Всеволод Радченко - Главная профессия — разведка
Поначалу развитие моего контакта с Джоном давало нам основание подумать о возможности его привлечения к сотрудничеству с нами, но развитие контакта показало, что оснований для таких планов явно недостаточно. Какова могла быть основа привлечения Джона к сотрудничеству, идеологическая? Да, Джон высказывал иногда критические замечания в адрес американского правительства по внешнеполитическим вопросам, но в то же время он был патриотически настроен и был стопроцентным американцем, любящим свою Родину. Материальная основа также ясно не вырисовывалась. Джон был карьерный дипломат, неплохо обеспеченный, а жена его была просто богатым человеком.
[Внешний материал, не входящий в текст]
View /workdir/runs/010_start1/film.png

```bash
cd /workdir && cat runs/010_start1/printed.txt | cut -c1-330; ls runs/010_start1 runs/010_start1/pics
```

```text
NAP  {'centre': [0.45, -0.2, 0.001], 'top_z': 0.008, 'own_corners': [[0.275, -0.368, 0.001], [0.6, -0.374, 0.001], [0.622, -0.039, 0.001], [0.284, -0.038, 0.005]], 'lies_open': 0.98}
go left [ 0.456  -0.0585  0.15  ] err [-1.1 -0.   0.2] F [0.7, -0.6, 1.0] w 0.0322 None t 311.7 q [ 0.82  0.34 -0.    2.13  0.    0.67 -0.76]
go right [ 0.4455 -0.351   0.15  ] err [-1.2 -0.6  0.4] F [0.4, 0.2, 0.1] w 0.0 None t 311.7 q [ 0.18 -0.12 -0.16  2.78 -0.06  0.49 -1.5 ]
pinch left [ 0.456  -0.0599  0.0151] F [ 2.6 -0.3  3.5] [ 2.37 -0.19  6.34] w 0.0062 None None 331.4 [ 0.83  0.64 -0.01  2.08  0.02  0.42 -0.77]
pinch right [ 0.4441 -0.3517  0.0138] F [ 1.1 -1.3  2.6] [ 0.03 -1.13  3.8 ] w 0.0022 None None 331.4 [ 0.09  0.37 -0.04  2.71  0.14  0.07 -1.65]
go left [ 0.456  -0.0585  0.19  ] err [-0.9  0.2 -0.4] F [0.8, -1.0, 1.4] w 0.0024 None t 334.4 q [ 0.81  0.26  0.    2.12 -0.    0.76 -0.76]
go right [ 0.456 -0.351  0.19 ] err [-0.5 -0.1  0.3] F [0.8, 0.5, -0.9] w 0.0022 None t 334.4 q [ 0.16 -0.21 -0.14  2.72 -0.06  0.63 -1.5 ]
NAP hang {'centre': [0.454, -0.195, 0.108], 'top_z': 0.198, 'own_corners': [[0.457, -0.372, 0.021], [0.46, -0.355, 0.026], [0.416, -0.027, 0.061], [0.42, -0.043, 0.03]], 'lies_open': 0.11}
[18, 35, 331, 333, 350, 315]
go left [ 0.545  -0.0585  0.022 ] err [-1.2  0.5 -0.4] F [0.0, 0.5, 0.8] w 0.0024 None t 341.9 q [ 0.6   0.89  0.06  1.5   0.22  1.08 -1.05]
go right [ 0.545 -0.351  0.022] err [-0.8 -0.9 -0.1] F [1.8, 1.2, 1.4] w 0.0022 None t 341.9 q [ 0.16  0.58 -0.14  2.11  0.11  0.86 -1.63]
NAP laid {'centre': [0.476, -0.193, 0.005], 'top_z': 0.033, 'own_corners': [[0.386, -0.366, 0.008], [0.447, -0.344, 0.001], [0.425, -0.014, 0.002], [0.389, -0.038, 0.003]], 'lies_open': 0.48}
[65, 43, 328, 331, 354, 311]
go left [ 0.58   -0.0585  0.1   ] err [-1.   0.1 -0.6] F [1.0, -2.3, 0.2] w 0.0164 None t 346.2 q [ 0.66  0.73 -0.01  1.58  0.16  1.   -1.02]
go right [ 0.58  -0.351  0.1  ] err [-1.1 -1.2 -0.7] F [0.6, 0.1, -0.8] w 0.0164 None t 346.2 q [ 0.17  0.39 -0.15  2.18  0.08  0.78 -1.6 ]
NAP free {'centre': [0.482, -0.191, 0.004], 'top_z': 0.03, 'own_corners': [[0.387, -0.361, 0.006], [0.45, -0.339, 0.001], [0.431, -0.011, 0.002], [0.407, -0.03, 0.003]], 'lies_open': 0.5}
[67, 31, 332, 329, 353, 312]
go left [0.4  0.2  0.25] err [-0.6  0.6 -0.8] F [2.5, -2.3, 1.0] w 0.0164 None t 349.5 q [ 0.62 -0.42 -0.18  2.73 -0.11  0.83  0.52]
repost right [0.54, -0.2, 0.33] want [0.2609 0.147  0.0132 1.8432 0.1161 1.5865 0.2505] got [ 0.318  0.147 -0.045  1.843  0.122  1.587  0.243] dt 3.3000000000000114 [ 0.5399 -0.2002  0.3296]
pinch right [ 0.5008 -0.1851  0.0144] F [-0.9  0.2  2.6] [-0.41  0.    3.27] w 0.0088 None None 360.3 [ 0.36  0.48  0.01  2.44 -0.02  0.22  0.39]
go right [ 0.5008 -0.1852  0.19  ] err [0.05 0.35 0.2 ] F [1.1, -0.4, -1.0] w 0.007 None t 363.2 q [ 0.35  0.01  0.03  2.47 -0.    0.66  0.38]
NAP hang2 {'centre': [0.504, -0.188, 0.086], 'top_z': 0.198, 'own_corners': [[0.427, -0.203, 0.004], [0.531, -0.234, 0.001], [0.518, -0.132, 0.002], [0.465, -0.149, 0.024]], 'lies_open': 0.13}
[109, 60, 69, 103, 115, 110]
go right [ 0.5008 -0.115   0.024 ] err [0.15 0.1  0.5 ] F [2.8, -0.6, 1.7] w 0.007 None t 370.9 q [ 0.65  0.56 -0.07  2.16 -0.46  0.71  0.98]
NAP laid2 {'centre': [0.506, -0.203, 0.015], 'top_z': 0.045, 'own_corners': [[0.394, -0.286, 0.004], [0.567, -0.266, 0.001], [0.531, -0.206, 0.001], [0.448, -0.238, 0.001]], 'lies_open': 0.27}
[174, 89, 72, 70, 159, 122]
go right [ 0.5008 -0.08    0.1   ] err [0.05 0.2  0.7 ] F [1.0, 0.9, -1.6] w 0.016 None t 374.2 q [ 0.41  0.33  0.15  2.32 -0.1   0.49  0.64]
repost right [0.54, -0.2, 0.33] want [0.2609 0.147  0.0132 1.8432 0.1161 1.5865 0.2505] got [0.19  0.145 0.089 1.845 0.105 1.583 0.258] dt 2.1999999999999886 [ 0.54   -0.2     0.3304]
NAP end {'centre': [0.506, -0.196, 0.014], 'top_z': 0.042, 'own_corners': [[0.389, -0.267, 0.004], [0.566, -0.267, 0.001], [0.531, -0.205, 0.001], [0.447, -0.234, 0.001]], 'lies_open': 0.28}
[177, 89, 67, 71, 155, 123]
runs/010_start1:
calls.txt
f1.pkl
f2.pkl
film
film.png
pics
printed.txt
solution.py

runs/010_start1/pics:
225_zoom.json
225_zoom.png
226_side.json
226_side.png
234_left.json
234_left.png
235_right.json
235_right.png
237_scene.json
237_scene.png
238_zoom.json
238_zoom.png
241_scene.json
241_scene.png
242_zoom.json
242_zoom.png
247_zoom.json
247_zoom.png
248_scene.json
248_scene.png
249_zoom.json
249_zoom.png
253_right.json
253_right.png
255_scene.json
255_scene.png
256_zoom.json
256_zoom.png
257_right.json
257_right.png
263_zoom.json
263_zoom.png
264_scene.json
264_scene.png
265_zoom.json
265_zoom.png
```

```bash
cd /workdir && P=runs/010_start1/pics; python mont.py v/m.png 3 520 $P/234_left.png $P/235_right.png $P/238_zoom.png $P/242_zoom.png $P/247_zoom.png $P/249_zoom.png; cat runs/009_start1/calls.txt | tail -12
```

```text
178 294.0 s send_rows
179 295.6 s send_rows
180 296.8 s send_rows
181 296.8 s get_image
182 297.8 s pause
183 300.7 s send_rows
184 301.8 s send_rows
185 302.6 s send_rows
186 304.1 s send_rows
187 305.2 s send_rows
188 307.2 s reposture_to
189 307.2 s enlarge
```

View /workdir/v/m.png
Каких-то серьёзных слабостей, и тем более пороков, которые позволили бы как-то создать базу для вербовки, я в Джоне не находил. Приходилось ограничиться дипломатическим, хотя и, несомненно, полезным контактом с американцем.
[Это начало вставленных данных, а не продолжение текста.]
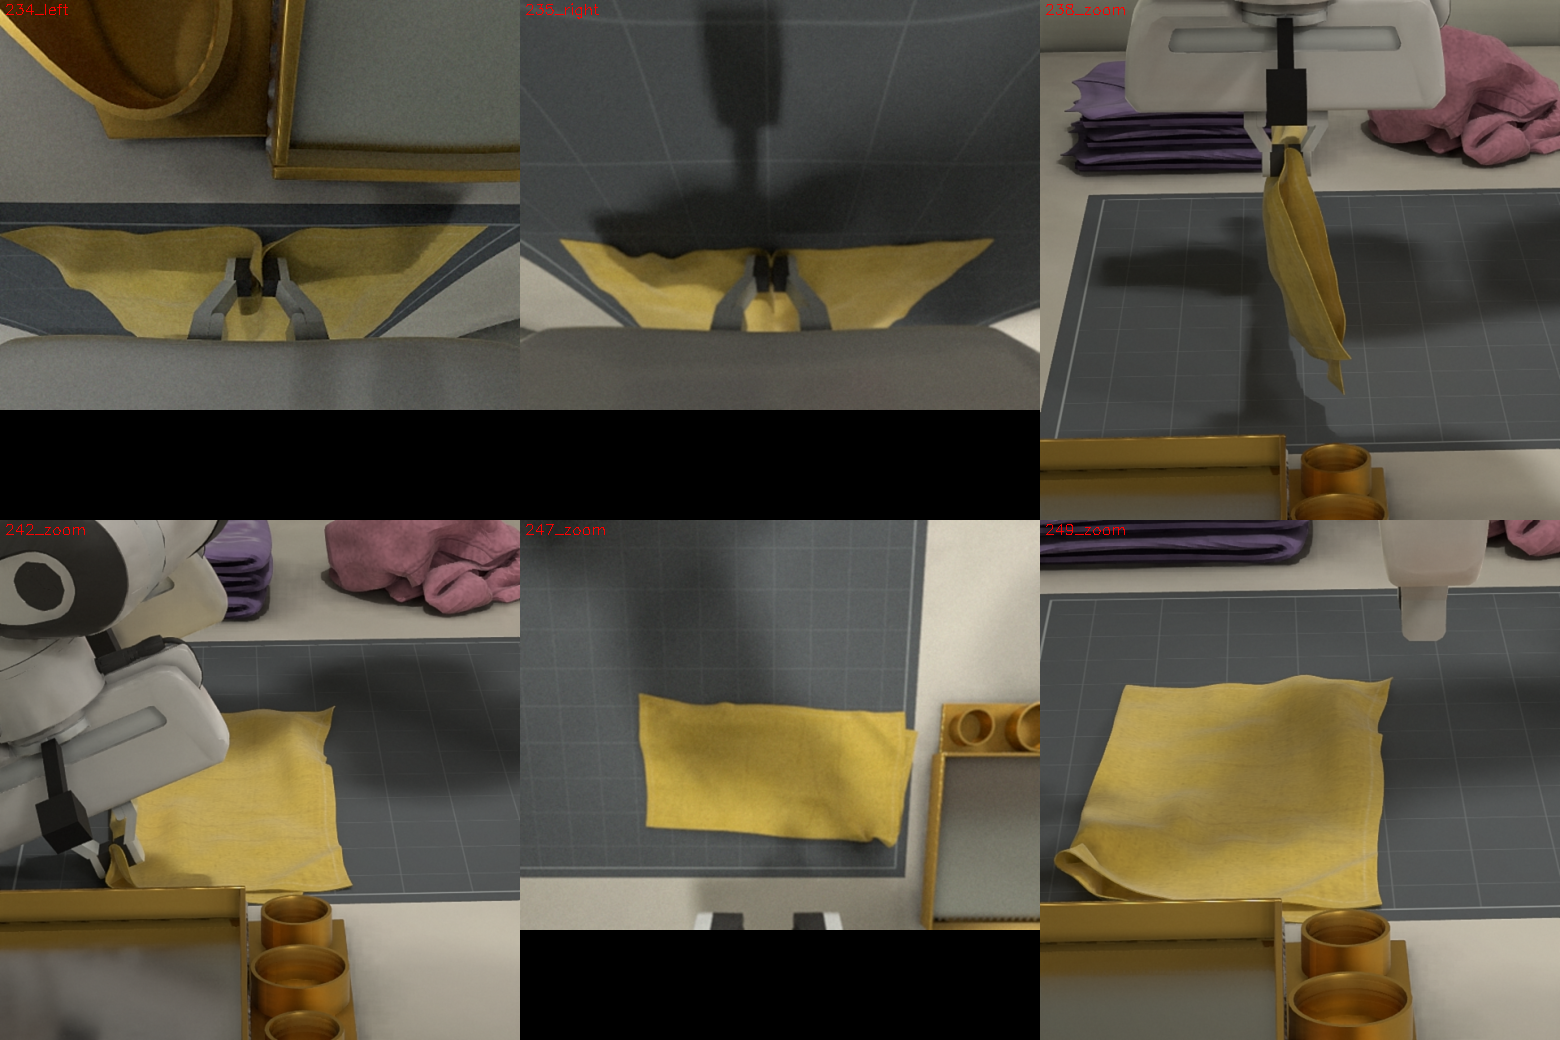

Связь продолжалась около двух лет, но вот на последних встречах я стал замечать, что Джон задаёт мне какие-то заранее подготовленные вопросы, в первую очередь о моей биографии, моих привычках, друзьях. Если бы это было в самый первый период нашего знакомства, возможно, я бы не обратил внимания на это излишнее любопытство. Но заканчивался второй год нашего контакта, и вопросы Джона, и в частности тот факт, что он как-то странно не смотрел на меня, когда касался этих тем, насторожили меня.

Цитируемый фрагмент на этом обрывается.